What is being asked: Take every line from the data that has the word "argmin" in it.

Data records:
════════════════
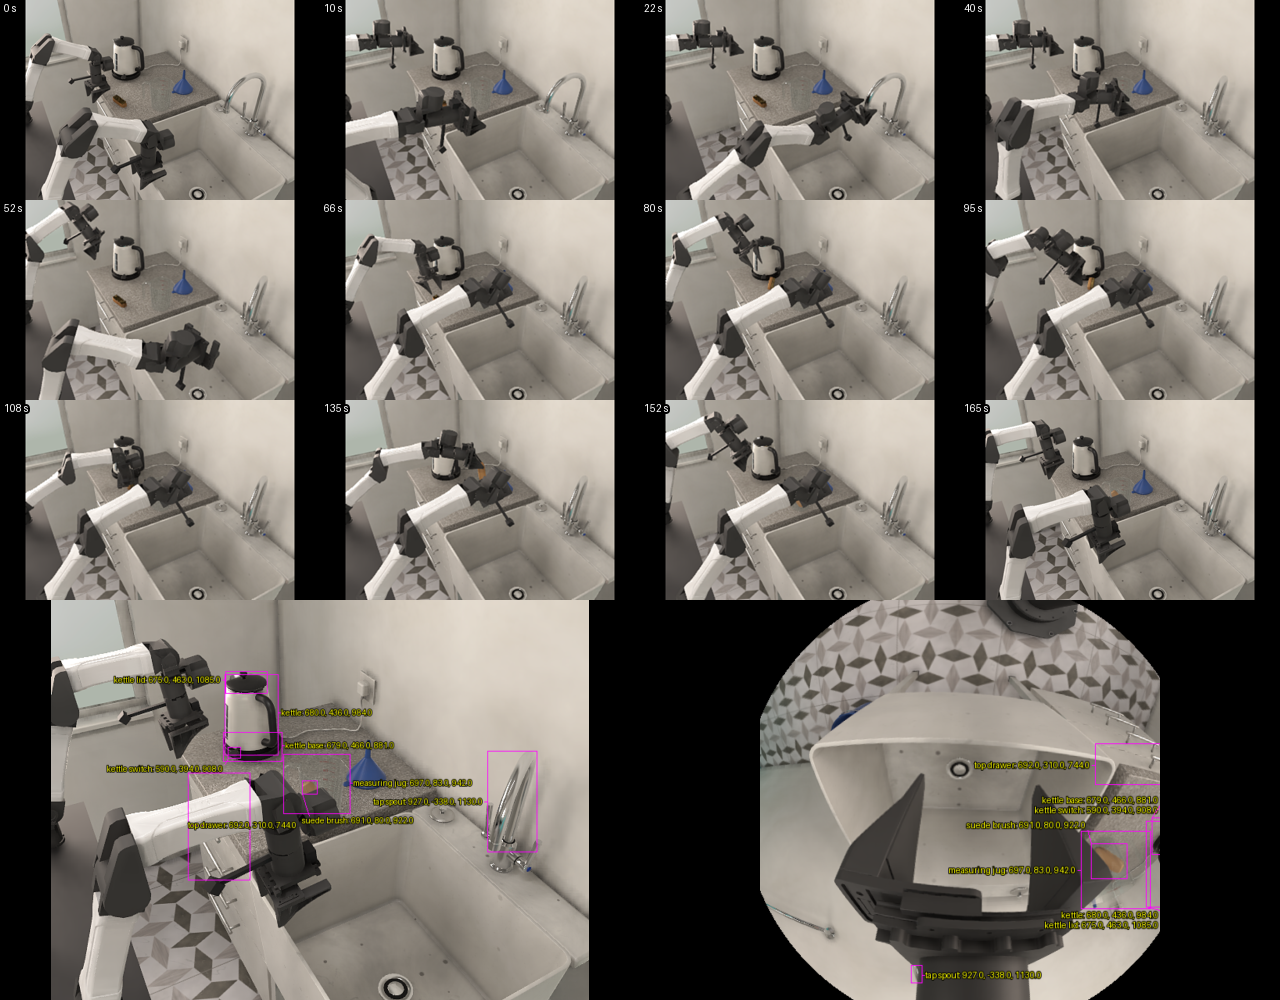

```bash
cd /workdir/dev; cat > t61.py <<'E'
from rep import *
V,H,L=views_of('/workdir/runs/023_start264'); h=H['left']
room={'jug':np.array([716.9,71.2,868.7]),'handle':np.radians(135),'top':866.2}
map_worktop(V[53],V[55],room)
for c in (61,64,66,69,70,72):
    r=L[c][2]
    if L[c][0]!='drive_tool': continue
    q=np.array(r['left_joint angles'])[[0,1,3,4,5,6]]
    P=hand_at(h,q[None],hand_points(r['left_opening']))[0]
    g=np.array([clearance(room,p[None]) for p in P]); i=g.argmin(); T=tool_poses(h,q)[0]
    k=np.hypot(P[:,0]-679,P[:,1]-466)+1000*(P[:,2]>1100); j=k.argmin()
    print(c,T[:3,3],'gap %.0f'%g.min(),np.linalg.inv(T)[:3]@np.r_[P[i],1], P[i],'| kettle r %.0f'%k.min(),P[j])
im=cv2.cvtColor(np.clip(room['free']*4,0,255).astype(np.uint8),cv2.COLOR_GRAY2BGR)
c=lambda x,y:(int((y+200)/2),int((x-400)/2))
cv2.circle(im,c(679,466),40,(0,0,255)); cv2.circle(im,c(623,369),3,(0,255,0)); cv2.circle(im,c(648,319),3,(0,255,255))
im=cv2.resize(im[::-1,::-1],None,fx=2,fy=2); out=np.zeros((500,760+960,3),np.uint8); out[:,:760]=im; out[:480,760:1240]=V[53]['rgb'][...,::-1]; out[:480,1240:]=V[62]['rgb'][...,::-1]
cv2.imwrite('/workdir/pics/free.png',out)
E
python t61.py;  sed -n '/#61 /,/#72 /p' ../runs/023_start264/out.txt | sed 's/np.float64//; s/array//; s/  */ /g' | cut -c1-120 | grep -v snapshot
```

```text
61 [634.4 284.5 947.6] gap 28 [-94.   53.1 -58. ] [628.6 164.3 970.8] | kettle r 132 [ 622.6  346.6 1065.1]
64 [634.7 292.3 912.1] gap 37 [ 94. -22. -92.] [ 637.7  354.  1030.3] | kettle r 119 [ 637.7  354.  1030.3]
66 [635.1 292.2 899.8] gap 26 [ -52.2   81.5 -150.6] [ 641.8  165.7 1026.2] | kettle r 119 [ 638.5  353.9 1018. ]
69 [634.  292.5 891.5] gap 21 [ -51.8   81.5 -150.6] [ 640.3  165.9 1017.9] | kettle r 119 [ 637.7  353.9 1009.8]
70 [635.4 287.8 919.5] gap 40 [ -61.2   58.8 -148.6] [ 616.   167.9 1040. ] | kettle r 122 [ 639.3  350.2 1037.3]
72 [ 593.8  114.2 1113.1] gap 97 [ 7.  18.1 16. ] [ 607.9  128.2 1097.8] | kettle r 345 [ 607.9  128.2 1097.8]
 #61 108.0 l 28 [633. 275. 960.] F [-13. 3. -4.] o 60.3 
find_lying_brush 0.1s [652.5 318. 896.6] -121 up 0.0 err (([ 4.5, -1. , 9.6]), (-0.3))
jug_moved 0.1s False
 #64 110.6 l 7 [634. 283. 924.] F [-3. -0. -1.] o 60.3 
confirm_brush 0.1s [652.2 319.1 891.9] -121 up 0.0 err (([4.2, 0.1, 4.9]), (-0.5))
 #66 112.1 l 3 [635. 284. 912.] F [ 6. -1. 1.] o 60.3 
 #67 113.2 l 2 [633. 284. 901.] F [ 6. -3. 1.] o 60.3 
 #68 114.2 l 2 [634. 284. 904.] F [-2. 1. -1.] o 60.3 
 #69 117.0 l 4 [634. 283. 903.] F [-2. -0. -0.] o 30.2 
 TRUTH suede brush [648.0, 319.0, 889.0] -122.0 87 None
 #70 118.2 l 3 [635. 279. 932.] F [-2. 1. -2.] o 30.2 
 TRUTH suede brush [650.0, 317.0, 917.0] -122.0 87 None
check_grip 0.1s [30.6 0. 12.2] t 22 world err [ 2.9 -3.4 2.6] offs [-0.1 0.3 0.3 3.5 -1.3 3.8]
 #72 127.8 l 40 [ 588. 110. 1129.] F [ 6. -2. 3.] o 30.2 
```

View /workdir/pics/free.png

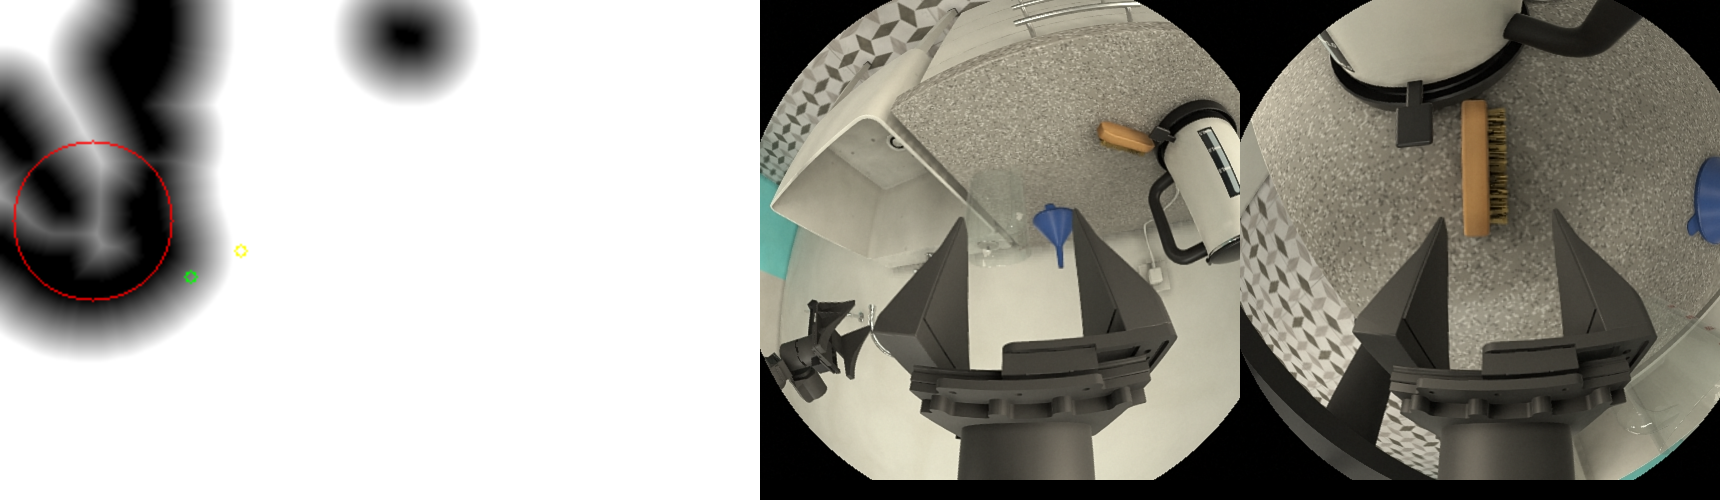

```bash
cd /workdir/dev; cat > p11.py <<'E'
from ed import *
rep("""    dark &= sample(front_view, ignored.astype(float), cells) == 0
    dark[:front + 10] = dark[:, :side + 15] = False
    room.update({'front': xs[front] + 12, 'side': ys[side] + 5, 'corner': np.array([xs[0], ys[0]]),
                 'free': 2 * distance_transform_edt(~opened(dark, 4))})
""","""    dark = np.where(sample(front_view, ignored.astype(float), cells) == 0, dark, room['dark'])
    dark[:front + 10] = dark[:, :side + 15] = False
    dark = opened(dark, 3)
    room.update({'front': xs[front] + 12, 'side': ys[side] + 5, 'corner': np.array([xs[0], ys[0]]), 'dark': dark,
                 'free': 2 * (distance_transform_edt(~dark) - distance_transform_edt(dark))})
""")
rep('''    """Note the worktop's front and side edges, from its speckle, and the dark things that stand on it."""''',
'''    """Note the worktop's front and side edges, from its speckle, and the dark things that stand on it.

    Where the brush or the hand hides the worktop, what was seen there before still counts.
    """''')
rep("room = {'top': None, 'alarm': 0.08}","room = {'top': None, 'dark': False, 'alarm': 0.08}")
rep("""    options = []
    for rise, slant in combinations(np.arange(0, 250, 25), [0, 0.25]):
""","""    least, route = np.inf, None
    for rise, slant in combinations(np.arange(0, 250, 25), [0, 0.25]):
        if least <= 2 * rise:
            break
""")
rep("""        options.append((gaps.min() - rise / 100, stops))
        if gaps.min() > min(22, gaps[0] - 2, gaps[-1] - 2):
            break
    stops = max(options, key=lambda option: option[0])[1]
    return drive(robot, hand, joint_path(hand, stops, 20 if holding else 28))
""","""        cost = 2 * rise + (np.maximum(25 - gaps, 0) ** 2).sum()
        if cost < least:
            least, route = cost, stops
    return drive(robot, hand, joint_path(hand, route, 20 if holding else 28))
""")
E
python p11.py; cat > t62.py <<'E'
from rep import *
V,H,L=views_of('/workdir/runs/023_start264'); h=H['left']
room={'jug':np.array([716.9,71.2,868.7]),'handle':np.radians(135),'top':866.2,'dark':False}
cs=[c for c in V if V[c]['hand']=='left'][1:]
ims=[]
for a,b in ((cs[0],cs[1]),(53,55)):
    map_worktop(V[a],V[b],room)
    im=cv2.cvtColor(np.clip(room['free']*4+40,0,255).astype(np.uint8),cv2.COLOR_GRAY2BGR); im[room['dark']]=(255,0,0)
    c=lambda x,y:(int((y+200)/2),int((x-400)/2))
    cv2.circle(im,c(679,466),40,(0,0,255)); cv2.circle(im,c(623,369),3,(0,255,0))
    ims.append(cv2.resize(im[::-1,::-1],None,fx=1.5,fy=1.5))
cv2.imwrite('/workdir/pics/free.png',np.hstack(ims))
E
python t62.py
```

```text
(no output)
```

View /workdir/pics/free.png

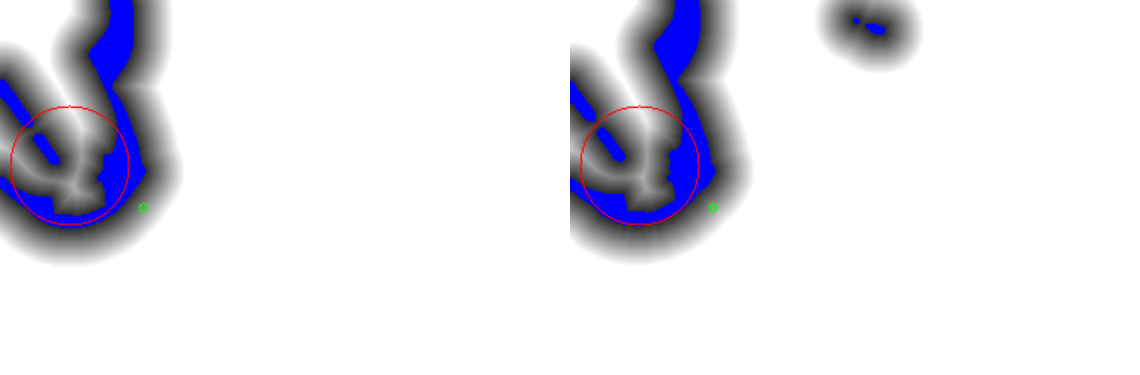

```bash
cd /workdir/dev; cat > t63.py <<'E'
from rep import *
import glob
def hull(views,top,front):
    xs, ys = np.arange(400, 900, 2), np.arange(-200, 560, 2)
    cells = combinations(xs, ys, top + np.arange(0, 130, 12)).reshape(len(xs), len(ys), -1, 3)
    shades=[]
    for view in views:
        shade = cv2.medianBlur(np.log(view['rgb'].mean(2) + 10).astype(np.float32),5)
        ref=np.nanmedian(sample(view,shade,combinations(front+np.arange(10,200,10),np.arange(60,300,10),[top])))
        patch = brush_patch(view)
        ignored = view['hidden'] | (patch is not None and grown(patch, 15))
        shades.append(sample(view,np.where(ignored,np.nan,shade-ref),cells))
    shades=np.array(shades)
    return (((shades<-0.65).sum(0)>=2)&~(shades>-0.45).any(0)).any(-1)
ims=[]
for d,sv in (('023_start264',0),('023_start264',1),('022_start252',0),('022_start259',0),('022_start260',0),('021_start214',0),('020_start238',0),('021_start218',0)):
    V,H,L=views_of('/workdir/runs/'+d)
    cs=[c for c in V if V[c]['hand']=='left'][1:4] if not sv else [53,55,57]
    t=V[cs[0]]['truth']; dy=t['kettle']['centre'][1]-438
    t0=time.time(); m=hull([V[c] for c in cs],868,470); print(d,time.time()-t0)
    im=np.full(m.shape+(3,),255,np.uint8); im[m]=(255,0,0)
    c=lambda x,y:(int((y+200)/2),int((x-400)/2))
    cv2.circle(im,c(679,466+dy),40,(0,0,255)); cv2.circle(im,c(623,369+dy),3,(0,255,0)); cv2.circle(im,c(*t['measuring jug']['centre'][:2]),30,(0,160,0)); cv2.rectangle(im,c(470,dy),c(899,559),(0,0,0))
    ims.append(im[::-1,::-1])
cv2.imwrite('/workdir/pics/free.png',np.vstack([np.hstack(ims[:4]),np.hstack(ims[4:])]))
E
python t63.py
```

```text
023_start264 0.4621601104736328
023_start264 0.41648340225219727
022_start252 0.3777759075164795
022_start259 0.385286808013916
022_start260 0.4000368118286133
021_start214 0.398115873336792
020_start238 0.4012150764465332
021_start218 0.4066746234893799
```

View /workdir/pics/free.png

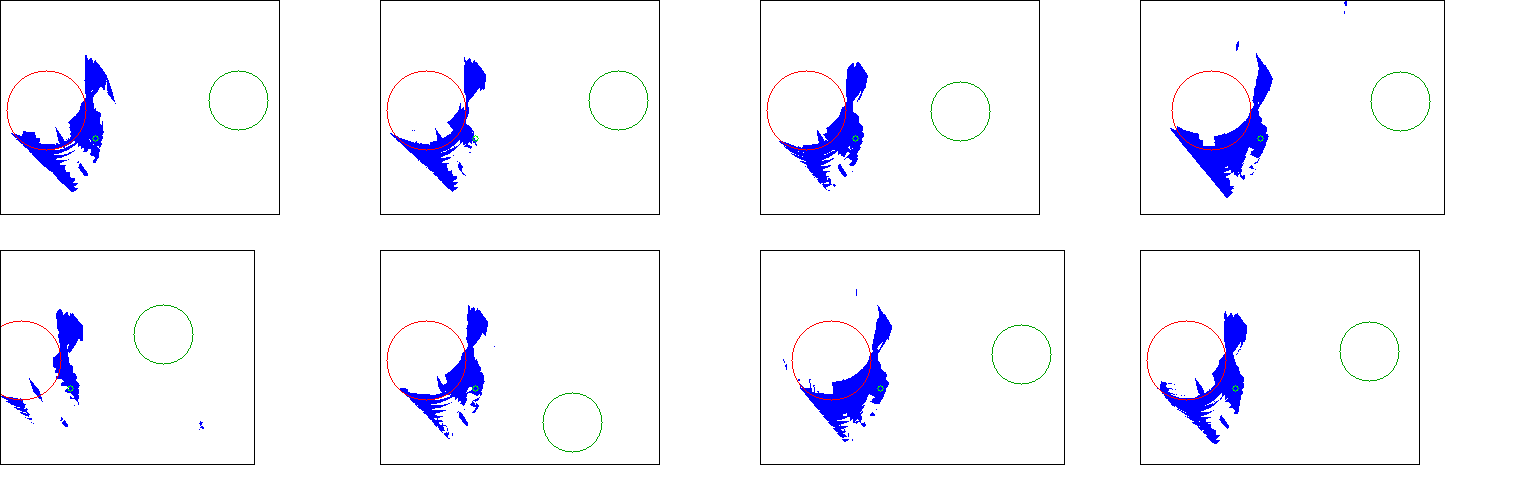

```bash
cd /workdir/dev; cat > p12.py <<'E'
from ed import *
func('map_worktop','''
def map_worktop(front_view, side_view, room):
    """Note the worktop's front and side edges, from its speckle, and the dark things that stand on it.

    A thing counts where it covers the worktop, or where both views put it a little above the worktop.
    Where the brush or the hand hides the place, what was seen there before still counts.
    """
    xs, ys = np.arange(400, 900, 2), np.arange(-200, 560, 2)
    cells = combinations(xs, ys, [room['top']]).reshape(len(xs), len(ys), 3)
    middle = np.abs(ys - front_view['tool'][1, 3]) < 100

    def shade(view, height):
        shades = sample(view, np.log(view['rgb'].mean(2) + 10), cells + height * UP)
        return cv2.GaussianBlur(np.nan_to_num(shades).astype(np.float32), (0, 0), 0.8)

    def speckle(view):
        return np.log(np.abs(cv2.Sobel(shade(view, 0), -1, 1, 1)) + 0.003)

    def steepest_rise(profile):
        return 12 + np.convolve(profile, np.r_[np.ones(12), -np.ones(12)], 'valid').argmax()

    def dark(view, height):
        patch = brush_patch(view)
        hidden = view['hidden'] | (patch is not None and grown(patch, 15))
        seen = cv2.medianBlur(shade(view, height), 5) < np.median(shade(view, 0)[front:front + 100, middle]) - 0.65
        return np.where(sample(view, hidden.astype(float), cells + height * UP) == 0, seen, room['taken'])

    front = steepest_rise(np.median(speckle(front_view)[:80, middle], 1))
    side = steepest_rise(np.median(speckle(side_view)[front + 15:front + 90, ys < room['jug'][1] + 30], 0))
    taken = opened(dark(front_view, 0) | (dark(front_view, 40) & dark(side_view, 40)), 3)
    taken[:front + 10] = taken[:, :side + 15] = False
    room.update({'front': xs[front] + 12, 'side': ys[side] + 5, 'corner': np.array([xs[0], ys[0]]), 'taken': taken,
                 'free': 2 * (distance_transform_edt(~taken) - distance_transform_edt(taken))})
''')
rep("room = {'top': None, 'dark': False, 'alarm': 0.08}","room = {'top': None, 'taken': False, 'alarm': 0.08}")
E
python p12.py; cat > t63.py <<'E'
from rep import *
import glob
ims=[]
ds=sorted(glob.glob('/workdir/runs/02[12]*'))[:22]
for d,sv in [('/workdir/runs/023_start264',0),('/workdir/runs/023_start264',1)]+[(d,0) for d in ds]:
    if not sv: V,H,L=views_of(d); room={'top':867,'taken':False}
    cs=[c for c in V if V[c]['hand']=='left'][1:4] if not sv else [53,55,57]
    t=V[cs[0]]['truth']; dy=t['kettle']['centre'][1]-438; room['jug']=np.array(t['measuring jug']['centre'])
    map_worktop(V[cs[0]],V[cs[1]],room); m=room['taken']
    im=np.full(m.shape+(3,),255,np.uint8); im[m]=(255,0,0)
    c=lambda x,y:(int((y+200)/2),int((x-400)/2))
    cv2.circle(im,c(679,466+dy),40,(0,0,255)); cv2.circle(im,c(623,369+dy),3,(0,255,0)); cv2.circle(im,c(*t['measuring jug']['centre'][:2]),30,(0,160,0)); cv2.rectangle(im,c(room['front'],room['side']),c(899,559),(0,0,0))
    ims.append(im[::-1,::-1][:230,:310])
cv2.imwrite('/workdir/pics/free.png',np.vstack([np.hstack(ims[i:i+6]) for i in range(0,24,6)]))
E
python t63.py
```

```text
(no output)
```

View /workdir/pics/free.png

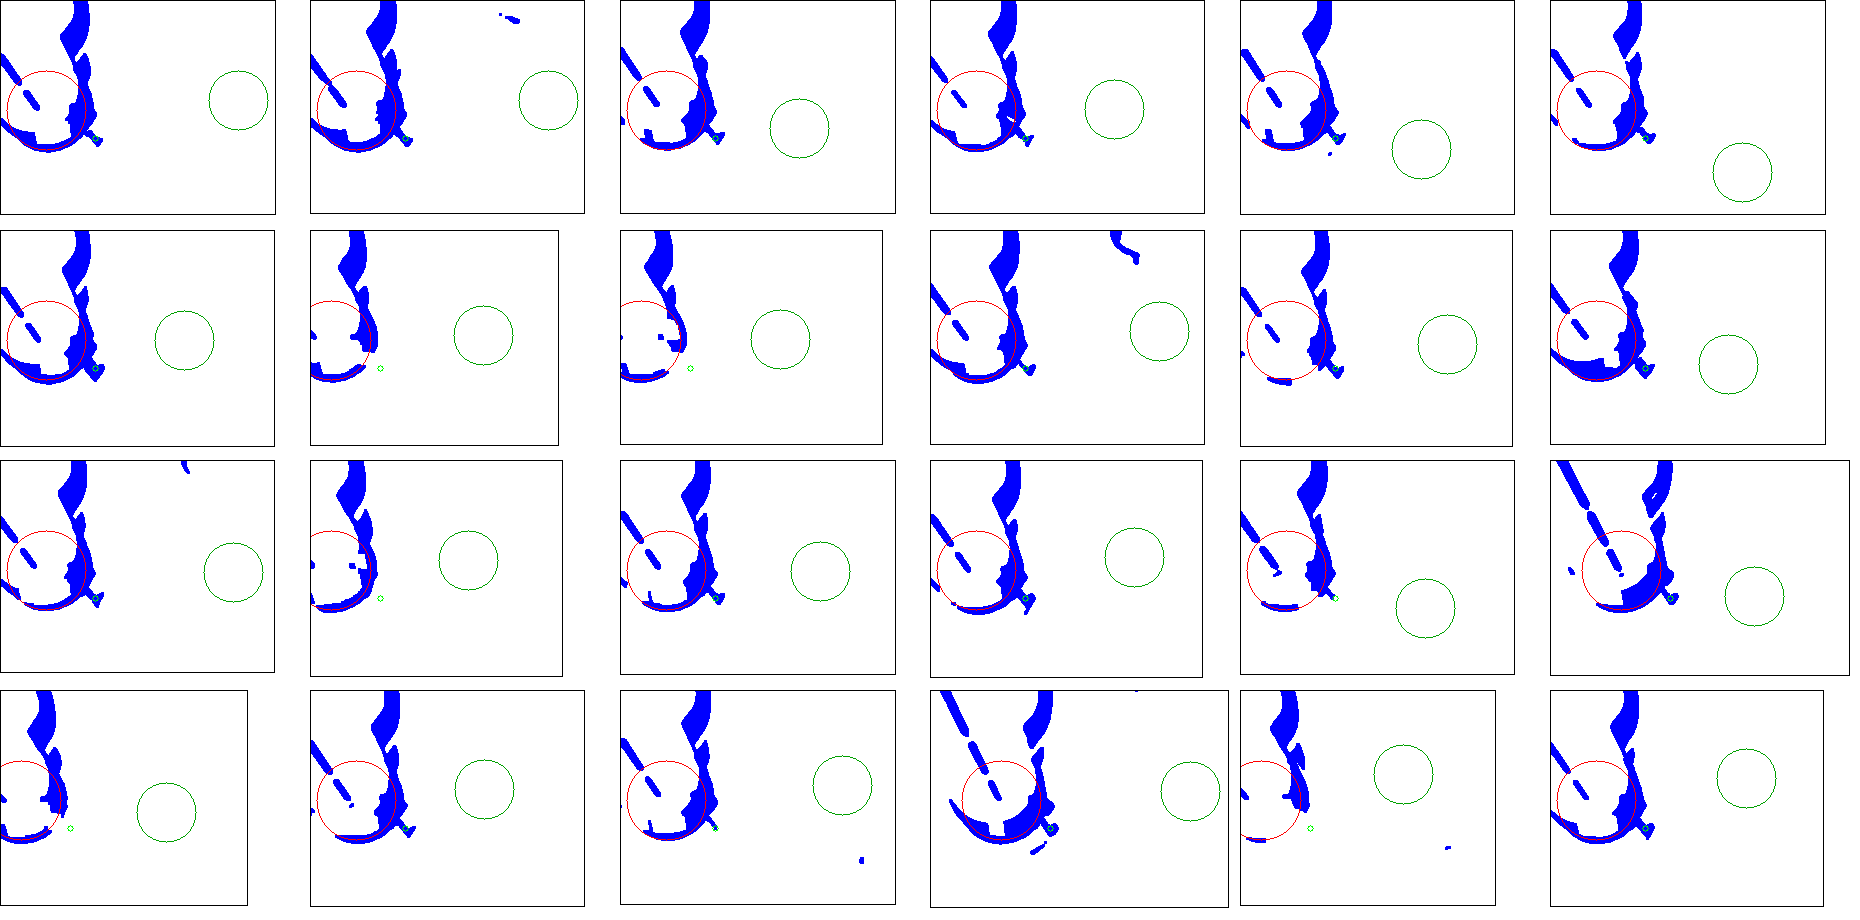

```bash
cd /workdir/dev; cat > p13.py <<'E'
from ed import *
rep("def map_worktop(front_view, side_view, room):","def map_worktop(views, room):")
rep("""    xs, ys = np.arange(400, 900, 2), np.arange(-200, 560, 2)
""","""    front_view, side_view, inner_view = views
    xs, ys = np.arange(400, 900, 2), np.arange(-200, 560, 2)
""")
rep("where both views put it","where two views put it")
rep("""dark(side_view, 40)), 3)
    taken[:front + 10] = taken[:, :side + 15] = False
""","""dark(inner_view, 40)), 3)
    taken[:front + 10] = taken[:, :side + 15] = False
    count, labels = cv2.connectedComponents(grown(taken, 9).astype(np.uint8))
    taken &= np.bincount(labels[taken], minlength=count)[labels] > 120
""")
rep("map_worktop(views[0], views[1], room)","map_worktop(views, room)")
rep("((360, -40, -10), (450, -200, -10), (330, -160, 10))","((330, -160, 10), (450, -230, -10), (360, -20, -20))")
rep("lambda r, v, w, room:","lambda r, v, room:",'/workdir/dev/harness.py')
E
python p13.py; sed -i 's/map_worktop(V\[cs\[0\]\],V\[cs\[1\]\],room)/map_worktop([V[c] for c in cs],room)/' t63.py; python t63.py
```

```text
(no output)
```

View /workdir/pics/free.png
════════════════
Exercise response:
    g=np.array([clearance(room,p[None]) for p in P]); i=g.argmin(); T=tool_poses(h,q)[0]
    k=np.hypot(P[:,0]-679,P[:,1]-466)+1000*(P[:,2]>1100); j=k.argmin()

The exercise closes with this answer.